Data internal mencakup di antaranya mengenai kesiapan tempur (battle-readiness) seperti data pasukan, data operasi, data armada dan penempatannya, data logistik, data intelijen, dan data persenjataan.

Untuk data eksternal, antara lain, mencakup data cuaca dan oseanografi, intelijen keamanan maritim, data navigasi dan hidrografi, data kapal-kapal yang melintas di perairan Indonesia dan sekitarnya (ships tracking), kekuatan militer negara-negara asing, infrastruktur transportasi, data keamanan siber, ekosistem maritim, energi dan sumber daya alam, lalu lintas udara, rute ekspor dan impor, kemudian data-data yang tersebar di dunia maya, sosial media, dan media massa.

"PR (pekerjaan rumah) mendasarnya ada di situ (penguasaan data, red.)," kata Ridwan.

Jika itu sudah dikuasai, kata dia, baru tahap selanjutnya terkait level analisis. Dalam hal ini, teknologi otonom dapat digunakan dalam tingkatan itu.

"Analytics itu wilayah mesin," kata dia merujuk pada machine learning yang merupakan kemampuan dari teknologi otonom.

Dengan demikian, kata Ridwan, ke depan TNI AL harus memiliki perwira-perwira ahli strategi yang mampu mengorkestrasi teknologi-teknologi otonom yang nantinya dibeli oleh TNI AL.

Baca juga: Ketua MPR minta pemerintah segera bentuk OPDP
Baca juga: Wakil Ketua DPR dukung Kemenhan tambah Angkatan Siber


"Di TNI AL sebetulnya, AI ini membawa konsekuensi kita harus lebih banyak punya ahli strategi, bukan ahli analytics karena analytics itu wilayah mesin. Jadi, ahli strategi di level atas sampai di level lapangan harus ada untuk mengoperasikan dan mengawasi AI itu sendiri," kata Ridwan yang meneliti machine learning dan kecerdasan buatan (AI) sejak 1995.

TNI AL mengumpulkan berbagai ahli dan pakar untuk membahas teknologi otonom dan tren peperangan berbasis teknologi otonom (autonomous warfare) dalam sebuah forum diskusi kelompok (FGD) di Jakarta, Rabu.
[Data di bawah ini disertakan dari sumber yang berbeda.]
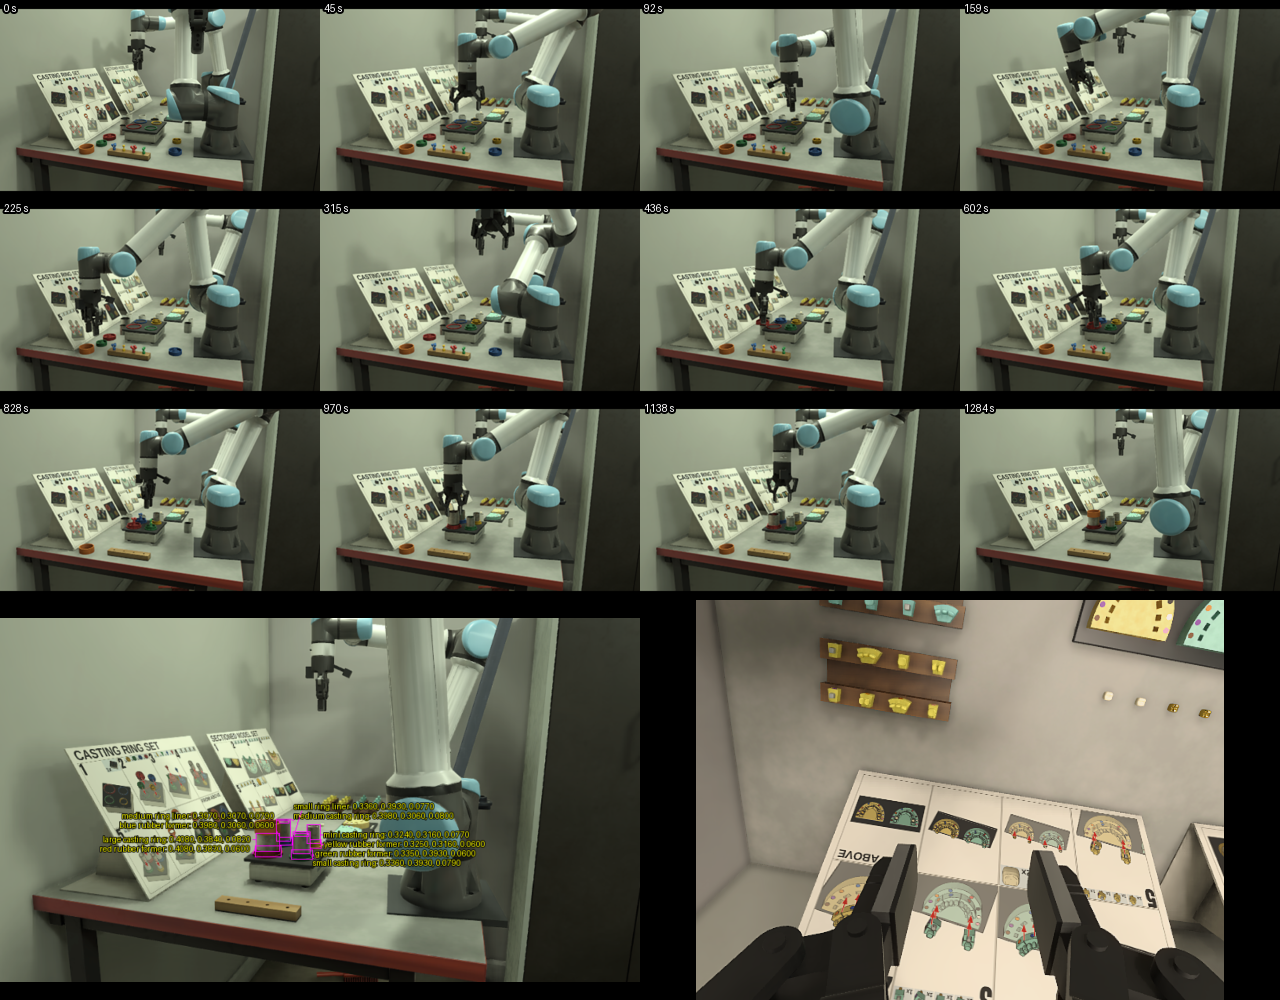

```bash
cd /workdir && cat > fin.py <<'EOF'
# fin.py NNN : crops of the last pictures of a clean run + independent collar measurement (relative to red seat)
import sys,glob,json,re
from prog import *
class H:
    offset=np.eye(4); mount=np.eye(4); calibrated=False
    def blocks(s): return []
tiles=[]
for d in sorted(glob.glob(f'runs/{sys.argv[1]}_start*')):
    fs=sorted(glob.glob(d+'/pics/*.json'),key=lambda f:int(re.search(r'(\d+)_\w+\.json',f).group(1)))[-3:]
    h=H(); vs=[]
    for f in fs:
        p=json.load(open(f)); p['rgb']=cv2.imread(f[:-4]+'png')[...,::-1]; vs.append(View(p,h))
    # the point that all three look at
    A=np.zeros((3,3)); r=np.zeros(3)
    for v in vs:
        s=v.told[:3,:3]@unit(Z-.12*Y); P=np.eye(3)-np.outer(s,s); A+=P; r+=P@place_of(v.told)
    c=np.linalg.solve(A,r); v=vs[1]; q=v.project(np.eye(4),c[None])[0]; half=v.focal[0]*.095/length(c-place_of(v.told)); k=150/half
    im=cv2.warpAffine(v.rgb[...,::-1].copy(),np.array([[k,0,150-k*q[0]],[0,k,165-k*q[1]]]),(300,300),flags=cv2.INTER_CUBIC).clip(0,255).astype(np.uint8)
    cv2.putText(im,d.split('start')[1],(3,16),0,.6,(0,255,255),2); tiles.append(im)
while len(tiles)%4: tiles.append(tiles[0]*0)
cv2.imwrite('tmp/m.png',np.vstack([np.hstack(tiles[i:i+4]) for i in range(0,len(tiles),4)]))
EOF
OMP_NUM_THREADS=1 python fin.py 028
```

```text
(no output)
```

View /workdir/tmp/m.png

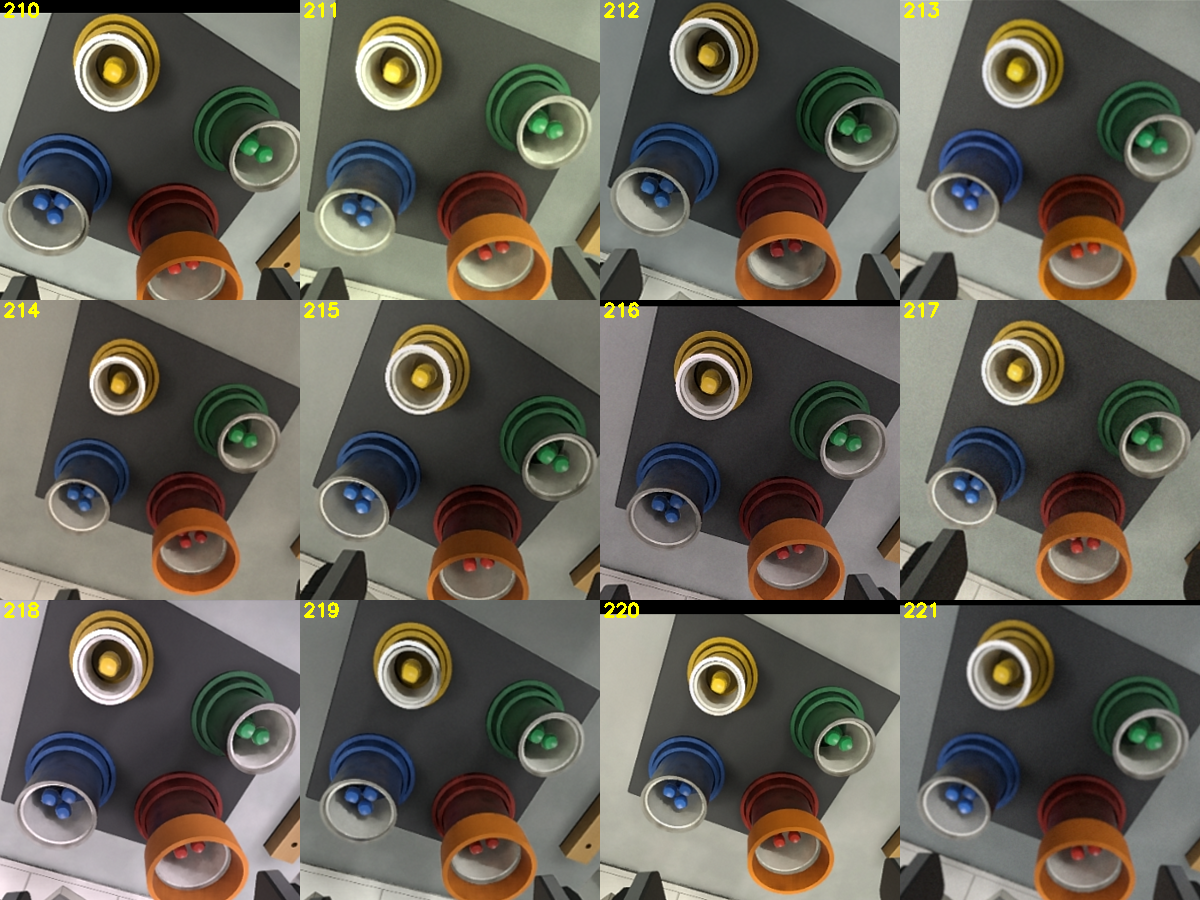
FGD itu mengangkat tema Autonomous Warfare for Revolution Maritime Operation Affair dengan menghadirkan sejumlah pembicara, yaitu Asisten Khusus Menteri Pertahanan RI Laksamana Madya TNI (Purn.) Didit Herdiawan Ashaf, Peneliti M. Ridwan Prasetyarto, Wakil Kepala BRIN Prof. Amarulla Octavian, dan Kepala Badan Pembinaan Hukum (Kababinkum) TNI Laksamana Muda TNI Kresno Buntoro.

Kegiatan itu diikuti jajaran pimpinan TNI AL baik di lingkungan Mabes TNI AL, Korps Marinir TNI AL, Komando Armada RI, Pangkalan Utama TNI AL, dan Pangkalan TNI AL.